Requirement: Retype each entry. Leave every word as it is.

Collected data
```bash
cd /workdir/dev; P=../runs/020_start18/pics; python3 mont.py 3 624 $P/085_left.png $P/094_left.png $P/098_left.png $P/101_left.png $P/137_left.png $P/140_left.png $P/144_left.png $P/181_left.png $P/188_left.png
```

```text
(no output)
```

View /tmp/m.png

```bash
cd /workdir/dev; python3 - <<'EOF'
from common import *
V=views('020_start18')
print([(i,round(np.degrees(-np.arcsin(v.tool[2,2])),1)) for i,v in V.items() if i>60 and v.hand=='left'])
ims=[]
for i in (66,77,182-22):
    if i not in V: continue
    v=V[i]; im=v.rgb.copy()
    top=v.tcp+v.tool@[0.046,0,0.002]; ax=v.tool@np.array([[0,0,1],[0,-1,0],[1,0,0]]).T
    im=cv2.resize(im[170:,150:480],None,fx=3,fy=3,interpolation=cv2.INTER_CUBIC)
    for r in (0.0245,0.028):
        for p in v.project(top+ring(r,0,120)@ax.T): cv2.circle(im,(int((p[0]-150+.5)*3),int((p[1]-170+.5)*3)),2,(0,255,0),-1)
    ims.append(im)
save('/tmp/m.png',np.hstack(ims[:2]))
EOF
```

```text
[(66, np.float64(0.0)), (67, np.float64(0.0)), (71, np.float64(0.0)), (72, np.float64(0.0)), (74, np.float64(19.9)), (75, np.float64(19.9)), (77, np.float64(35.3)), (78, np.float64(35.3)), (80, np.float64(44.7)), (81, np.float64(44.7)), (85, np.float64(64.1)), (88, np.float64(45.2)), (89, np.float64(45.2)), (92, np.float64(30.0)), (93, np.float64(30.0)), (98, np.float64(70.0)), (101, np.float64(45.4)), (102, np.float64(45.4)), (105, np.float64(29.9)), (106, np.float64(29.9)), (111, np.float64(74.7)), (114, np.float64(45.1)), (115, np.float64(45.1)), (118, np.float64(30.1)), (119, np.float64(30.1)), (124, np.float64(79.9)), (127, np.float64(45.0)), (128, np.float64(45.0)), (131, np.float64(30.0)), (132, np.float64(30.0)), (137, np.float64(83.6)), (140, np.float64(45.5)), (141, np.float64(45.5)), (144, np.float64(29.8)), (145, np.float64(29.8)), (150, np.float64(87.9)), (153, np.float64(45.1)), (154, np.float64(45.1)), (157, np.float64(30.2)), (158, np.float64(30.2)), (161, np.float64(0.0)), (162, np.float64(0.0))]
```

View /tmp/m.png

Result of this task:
```bash
cd /workdir/dev; P=../runs/020_start18/pics; python3 mont.py 3 624 $P/085_left.png $P/094_left.png $P/098_left.png $P/101_left.png $P/137_left.png $P/140_left.png $P/144_left.png $P/181_left.png $P/188_left.png
```

```text
(no output)
```

View /tmp/m.png

```bash
cd /workdir/dev; python3 - <<'EOF'
from common import *
V=views('020_start18')
print([(i,round(np.degrees(-np.arcsin(v.tool[2,2])),1)) for i,v in V.items() if i>60 and v.hand=='left'])
ims=[]
for i in (66,77,182-22):
    if i not in V: continue
    v=V[i]; im=v.rgb.copy()
    top=v.tcp+v.tool@[0.046,0,0.002]; ax=v.tool@np.array([[0,0,1],[0,-1,0],[1,0,0]]).T
    im=cv2.resize(im[170:,150:480],None,fx=3,fy=3,interpolation=cv2.INTER_CUBIC)
    for r in (0.0245,0.028):
        for p in v.project(top+ring(r,0,120)@ax.T): cv2.circle(im,(int((p[0]-150+.5)*3),int((p[1]-170+.5)*3)),2,(0,255,0),-1)
    ims.append(im)
save('/tmp/m.png',np.hstack(ims[:2]))
EOF
```

```text
[(66, np.float64(0.0)), (67, np.float64(0.0)), (71, np.float64(0.0)), (72, np.float64(0.0)), (74, np.float64(19.9)), (75, np.float64(19.9)), (77, np.float64(35.3)), (78, np.float64(35.3)), (80, np.float64(44.7)), (81, np.float64(44.7)), (85, np.float64(64.1)), (88, np.float64(45.2)), (89, np.float64(45.2)), (92, np.float64(30.0)), (93, np.float64(30.0)), (98, np.float64(70.0)), (101, np.float64(45.4)), (102, np.float64(45.4)), (105, np.float64(29.9)), (106, np.float64(29.9)), (111, np.float64(74.7)), (114, np.float64(45.1)), (115, np.float64(45.1)), (118, np.float64(30.1)), (119, np.float64(30.1)), (124, np.float64(79.9)), (127, np.float64(45.0)), (128, np.float64(45.0)), (131, np.float64(30.0)), (132, np.float64(30.0)), (137, np.float64(83.6)), (140, np.float64(45.5)), (141, np.float64(45.5)), (144, np.float64(29.8)), (145, np.float64(29.8)), (150, np.float64(87.9)), (153, np.float64(45.1)), (154, np.float64(45.1)), (157, np.float64(30.2)), (158, np.float64(30.2)), (161, np.float64(0.0)), (162, np.float64(0.0))]
```

View /tmp/m.png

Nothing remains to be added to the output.